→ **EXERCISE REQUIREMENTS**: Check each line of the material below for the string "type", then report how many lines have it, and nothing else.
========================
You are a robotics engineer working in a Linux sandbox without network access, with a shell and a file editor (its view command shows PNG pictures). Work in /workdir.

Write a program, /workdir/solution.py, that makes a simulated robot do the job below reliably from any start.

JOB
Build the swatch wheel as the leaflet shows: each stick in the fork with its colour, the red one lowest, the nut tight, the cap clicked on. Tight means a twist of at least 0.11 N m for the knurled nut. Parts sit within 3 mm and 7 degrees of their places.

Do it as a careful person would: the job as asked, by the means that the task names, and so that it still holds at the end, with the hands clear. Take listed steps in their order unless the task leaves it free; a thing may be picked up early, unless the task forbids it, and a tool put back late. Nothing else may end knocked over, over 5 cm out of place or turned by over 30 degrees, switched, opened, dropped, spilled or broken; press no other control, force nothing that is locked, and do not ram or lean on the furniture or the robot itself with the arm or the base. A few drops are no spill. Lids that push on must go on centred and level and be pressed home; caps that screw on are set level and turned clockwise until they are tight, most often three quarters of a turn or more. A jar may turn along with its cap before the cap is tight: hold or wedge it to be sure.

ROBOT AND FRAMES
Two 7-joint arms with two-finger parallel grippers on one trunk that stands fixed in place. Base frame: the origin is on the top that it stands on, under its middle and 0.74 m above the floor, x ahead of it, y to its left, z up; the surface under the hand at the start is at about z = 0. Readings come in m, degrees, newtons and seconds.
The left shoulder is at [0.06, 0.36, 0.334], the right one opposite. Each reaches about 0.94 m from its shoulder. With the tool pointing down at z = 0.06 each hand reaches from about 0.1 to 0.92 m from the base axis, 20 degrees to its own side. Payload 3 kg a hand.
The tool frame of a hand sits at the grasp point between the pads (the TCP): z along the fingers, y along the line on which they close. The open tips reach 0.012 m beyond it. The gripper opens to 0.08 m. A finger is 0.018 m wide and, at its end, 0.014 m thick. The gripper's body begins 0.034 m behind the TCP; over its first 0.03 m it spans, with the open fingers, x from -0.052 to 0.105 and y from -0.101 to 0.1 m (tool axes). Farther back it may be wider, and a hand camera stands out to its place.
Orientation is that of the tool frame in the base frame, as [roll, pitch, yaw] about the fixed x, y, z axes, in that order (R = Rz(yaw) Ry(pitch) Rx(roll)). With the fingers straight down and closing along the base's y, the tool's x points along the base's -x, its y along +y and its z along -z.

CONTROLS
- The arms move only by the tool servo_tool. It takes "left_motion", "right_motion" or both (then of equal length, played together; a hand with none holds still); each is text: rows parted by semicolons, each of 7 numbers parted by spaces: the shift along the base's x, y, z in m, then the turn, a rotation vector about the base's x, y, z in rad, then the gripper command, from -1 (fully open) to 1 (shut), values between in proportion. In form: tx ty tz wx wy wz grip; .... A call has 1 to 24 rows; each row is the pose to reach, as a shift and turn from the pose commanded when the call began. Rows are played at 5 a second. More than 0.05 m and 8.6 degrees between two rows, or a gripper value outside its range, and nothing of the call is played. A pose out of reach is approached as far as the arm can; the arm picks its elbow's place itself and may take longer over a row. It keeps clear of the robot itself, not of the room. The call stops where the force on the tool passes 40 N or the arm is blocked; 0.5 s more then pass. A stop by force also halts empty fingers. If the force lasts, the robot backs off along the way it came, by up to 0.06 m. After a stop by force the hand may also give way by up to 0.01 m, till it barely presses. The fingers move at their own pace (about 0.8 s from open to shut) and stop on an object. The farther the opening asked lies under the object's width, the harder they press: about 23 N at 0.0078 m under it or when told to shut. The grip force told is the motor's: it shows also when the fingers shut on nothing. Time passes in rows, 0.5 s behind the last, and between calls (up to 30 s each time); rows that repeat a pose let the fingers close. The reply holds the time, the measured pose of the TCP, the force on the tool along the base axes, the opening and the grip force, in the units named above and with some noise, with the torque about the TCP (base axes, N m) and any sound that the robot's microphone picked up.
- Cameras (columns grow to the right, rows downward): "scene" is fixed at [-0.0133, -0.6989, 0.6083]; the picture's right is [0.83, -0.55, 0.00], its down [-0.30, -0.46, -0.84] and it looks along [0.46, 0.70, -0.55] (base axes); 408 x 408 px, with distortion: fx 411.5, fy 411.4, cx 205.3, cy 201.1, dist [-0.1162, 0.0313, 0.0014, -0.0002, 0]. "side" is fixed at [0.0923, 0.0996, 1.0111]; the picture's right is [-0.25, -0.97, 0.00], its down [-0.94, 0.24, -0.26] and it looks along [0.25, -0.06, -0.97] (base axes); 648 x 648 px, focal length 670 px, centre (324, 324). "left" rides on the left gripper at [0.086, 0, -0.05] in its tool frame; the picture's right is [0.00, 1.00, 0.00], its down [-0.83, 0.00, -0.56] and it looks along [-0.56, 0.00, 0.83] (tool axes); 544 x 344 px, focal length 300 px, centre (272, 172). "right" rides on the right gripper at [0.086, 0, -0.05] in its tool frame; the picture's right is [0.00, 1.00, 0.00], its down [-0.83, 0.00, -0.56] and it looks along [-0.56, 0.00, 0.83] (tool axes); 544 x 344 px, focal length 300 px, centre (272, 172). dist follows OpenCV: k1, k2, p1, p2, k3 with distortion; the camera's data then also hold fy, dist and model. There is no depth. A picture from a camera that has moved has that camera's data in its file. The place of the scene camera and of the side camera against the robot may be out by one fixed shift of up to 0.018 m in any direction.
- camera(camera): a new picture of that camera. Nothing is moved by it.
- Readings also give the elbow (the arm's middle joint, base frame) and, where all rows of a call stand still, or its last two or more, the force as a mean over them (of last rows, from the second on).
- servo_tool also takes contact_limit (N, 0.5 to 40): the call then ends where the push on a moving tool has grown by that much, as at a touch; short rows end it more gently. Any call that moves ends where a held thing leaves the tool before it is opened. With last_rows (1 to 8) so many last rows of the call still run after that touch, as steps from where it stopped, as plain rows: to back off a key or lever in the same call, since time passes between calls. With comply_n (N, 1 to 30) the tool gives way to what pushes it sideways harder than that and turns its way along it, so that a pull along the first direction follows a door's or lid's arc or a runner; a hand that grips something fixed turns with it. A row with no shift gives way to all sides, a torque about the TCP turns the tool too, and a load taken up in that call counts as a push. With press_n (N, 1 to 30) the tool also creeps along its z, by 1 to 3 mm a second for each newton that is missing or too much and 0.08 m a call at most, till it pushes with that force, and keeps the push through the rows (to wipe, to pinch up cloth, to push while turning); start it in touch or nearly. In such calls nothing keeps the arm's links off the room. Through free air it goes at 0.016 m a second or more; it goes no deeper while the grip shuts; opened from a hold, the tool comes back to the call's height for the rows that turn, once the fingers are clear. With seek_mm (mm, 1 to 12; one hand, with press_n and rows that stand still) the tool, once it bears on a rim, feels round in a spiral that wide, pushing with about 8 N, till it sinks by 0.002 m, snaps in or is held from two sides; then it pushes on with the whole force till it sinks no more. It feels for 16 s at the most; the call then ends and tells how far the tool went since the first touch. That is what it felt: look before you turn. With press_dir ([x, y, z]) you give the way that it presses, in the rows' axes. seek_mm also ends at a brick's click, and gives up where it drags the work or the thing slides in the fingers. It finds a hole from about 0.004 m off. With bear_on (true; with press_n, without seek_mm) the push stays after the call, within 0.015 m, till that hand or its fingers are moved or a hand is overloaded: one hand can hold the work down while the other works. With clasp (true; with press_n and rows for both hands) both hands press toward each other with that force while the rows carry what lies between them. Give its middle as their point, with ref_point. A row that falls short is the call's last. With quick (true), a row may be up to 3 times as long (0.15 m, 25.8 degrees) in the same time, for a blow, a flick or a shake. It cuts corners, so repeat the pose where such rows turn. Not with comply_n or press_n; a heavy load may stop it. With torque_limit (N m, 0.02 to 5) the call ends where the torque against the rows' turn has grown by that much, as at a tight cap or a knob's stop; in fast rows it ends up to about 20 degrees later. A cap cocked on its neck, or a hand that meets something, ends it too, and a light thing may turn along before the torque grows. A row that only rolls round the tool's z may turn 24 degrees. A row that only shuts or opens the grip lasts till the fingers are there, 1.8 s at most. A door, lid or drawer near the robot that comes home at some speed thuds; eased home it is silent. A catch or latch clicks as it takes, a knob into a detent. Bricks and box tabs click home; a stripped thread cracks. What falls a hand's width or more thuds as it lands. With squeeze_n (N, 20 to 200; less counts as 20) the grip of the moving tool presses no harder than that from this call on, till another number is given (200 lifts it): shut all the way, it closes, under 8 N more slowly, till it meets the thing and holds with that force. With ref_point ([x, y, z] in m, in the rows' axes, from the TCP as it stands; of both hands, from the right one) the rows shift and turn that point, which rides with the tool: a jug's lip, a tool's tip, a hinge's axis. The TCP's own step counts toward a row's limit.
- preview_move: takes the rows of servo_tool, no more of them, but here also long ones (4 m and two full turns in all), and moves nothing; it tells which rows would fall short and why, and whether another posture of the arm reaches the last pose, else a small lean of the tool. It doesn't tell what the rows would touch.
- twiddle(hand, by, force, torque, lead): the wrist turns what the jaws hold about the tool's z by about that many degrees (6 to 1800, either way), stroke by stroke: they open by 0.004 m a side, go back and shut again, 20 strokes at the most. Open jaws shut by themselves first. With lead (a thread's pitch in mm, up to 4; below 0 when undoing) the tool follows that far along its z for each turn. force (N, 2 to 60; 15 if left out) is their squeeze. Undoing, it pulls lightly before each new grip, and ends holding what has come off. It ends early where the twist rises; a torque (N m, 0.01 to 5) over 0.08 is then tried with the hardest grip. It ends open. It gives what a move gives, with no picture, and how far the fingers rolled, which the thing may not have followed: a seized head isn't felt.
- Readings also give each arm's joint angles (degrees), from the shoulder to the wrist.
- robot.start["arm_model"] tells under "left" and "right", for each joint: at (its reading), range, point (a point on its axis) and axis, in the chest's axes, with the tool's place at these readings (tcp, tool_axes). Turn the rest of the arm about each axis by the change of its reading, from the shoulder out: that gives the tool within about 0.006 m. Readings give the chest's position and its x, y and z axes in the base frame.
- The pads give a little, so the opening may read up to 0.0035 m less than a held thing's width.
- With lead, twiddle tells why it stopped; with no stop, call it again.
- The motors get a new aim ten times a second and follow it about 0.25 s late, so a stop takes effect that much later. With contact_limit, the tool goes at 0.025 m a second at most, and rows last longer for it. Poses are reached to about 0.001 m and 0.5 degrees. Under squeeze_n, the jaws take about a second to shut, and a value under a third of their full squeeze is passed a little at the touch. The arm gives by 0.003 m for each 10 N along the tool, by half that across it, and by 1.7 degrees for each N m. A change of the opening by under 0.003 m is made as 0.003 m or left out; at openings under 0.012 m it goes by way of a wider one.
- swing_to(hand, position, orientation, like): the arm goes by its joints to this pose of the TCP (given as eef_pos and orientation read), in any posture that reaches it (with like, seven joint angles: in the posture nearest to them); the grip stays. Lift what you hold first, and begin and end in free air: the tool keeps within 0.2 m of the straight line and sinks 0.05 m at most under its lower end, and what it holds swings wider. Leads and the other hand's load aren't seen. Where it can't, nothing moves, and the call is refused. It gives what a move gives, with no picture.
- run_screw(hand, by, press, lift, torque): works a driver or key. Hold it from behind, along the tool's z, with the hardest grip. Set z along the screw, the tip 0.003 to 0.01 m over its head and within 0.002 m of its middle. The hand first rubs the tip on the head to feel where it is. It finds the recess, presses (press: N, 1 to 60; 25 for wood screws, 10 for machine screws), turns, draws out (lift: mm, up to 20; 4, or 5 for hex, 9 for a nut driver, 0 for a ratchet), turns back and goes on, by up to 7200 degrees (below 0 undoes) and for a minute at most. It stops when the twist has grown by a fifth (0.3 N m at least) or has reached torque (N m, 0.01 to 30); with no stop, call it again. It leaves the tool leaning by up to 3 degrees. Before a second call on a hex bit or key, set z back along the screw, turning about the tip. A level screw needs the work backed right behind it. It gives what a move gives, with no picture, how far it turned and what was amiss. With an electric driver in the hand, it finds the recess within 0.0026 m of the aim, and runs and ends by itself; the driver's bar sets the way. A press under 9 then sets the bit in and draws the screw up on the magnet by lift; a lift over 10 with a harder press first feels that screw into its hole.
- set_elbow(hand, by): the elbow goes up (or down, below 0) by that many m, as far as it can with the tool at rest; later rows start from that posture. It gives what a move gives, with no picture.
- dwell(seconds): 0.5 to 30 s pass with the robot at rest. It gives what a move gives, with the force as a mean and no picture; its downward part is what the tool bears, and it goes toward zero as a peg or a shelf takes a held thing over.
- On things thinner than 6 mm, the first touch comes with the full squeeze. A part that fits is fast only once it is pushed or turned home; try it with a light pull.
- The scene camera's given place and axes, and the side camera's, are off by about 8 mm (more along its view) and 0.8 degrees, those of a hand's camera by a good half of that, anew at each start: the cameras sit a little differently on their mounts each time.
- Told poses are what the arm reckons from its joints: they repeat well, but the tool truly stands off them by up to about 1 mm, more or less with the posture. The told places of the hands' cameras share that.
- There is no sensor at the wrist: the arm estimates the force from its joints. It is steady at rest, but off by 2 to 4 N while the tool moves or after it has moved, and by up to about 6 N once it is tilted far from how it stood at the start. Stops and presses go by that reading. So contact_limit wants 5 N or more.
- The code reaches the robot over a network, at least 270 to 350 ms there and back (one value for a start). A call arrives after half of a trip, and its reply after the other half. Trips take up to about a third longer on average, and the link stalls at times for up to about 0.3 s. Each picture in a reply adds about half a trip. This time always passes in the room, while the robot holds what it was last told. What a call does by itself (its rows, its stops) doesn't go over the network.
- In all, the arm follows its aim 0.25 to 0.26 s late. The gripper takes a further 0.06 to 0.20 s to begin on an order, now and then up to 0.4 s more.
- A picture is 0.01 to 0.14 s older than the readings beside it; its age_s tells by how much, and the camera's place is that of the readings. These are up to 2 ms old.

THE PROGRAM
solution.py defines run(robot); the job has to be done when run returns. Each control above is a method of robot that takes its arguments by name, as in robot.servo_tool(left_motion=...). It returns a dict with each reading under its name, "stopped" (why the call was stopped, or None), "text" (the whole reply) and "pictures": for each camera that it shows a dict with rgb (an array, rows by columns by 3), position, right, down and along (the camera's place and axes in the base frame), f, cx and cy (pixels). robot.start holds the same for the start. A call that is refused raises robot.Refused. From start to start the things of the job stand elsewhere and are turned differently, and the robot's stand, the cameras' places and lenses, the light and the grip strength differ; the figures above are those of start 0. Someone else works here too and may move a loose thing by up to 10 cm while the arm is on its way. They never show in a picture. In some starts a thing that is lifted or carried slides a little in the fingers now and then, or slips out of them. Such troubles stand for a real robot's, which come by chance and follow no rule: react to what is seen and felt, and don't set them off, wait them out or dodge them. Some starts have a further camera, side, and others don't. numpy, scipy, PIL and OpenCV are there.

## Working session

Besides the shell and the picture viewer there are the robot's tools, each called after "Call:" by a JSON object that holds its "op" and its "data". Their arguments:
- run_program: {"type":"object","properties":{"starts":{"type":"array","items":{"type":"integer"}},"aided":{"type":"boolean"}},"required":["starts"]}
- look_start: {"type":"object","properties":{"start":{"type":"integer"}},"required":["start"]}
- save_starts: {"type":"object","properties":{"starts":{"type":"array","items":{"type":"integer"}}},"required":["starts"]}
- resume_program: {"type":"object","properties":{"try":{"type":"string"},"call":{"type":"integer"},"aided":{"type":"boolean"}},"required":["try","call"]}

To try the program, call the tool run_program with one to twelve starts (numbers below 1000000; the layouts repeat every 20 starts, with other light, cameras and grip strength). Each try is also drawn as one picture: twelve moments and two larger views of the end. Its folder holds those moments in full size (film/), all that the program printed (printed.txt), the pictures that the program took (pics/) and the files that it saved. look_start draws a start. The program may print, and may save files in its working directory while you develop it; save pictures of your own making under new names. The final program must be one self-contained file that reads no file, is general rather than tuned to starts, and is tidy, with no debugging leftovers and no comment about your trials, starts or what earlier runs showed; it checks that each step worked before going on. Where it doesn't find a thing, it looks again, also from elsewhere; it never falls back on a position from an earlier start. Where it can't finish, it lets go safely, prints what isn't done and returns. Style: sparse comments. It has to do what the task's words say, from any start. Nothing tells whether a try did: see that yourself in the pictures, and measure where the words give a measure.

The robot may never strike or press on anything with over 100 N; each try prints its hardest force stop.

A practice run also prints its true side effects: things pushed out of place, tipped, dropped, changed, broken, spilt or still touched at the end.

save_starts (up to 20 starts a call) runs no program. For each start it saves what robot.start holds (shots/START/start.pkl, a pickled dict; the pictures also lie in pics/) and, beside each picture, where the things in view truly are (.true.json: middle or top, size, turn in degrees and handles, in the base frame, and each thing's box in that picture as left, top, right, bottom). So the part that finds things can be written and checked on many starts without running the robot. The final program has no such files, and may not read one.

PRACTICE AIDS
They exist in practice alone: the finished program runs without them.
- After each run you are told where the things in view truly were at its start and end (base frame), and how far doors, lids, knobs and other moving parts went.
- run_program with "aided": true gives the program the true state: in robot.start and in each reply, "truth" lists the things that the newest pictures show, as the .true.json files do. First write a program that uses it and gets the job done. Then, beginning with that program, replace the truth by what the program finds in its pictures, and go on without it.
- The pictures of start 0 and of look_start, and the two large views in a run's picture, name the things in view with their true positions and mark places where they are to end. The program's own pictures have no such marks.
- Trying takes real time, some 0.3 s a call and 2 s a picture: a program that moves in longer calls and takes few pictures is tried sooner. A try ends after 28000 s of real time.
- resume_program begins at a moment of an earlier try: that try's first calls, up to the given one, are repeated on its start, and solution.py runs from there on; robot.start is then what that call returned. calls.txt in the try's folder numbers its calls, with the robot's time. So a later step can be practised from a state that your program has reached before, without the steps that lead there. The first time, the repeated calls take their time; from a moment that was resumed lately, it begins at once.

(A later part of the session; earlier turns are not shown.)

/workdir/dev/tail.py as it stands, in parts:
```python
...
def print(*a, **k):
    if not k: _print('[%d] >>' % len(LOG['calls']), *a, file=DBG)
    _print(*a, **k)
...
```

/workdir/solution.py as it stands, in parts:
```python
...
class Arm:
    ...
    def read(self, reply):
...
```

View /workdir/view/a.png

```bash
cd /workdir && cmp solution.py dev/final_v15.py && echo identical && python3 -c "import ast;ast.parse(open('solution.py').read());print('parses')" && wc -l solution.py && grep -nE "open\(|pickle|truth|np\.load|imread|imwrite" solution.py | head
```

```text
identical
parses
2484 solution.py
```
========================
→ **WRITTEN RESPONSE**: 4